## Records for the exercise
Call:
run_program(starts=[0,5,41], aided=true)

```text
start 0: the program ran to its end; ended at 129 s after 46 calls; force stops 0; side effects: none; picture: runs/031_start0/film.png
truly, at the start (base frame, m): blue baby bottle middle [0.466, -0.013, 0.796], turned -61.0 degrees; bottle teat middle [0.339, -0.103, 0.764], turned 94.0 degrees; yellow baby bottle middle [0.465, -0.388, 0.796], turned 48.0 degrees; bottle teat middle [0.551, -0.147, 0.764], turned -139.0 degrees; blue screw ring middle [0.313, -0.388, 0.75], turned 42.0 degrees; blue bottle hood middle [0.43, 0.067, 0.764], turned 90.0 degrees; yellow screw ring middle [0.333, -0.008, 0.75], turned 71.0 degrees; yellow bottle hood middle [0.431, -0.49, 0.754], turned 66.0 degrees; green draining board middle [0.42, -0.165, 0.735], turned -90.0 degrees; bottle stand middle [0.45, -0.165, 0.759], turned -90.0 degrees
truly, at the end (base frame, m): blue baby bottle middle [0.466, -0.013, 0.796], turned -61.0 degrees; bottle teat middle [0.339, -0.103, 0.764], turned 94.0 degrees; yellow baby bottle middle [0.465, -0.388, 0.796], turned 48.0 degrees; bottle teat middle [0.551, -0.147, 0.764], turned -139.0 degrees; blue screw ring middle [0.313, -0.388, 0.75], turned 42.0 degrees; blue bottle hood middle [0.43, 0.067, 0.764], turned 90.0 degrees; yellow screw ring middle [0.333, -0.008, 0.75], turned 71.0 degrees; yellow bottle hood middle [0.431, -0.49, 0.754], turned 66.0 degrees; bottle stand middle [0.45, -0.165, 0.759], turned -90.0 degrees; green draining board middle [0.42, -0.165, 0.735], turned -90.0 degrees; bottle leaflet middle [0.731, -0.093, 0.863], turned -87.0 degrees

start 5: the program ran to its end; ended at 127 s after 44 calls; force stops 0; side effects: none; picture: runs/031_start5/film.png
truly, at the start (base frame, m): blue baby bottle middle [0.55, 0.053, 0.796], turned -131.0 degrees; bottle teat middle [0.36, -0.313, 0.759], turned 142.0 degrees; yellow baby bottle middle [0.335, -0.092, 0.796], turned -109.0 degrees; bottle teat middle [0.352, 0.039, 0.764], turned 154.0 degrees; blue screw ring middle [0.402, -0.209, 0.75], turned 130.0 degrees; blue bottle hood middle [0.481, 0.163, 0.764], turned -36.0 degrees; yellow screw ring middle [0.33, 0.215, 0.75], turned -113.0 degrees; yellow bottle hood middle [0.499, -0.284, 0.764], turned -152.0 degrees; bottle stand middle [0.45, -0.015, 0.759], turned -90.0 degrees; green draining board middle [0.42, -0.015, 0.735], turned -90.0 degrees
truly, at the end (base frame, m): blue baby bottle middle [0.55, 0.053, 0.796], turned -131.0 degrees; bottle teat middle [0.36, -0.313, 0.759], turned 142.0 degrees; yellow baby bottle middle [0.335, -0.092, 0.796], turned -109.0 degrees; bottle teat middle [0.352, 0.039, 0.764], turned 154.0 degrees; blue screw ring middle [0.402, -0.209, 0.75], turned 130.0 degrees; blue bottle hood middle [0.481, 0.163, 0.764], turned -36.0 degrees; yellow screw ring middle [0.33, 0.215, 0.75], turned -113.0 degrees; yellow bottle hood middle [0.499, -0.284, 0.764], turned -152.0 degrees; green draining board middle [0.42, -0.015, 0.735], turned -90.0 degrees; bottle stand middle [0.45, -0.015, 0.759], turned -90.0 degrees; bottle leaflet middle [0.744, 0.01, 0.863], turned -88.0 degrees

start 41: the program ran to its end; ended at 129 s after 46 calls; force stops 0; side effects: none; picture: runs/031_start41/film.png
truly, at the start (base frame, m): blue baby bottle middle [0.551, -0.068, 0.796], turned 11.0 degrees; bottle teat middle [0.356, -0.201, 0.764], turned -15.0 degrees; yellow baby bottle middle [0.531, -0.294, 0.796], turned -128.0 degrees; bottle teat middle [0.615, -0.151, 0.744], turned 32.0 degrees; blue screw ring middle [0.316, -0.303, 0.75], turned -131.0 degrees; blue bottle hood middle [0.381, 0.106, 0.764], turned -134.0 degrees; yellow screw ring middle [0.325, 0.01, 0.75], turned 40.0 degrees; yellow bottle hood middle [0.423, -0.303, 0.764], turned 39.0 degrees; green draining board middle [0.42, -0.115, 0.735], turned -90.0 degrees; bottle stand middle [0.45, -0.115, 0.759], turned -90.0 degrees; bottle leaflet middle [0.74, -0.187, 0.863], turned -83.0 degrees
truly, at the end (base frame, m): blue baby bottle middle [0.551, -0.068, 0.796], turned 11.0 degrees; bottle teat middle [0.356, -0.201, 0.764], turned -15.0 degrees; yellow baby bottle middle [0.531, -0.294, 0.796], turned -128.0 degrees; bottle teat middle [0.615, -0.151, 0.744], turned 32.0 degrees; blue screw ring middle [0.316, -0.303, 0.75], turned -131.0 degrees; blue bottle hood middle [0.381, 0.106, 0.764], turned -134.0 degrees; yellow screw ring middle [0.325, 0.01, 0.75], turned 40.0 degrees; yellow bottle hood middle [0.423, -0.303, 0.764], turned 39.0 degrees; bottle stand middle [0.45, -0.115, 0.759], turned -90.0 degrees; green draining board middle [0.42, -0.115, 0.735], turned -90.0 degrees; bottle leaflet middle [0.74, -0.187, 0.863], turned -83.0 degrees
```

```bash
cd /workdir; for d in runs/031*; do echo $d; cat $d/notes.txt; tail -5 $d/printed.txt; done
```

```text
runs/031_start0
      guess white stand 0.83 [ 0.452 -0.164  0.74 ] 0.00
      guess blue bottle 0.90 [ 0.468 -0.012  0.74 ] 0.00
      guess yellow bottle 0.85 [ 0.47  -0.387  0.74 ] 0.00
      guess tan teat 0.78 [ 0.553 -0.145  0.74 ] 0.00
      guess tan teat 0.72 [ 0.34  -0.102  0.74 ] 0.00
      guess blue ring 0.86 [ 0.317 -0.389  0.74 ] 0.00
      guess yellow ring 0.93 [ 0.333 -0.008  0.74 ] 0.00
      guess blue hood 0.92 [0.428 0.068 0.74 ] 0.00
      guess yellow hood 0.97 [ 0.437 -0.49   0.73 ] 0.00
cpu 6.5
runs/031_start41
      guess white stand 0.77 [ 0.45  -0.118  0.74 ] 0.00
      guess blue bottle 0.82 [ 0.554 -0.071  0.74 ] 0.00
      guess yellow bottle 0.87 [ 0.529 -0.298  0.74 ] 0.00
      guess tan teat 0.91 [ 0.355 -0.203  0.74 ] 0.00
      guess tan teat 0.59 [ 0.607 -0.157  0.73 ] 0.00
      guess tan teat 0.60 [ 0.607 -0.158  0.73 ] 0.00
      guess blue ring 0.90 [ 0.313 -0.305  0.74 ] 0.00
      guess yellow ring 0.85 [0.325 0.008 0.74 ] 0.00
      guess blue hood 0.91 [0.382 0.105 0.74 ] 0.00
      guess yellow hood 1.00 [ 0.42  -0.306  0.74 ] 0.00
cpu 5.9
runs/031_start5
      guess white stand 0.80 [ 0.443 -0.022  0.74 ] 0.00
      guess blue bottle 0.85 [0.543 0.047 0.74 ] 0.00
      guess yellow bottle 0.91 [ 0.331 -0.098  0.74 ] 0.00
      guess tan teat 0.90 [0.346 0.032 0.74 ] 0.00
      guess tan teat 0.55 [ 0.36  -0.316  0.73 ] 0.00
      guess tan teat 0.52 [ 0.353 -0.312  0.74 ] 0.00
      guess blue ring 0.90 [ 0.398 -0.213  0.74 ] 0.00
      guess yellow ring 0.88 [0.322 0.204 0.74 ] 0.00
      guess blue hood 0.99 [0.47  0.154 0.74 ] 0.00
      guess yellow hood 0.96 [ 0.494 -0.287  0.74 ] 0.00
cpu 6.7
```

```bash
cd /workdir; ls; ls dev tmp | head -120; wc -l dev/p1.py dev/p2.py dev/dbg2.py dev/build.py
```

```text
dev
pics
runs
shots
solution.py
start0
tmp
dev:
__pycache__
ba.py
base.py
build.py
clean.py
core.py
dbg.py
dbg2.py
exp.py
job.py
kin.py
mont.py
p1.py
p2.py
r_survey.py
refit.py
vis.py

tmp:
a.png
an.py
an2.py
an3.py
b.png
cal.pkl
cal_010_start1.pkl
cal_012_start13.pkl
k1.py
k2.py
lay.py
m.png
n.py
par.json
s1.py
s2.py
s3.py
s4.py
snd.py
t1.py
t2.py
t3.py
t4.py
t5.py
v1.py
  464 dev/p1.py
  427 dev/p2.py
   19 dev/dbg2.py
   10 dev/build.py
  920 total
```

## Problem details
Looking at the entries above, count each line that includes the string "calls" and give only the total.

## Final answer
3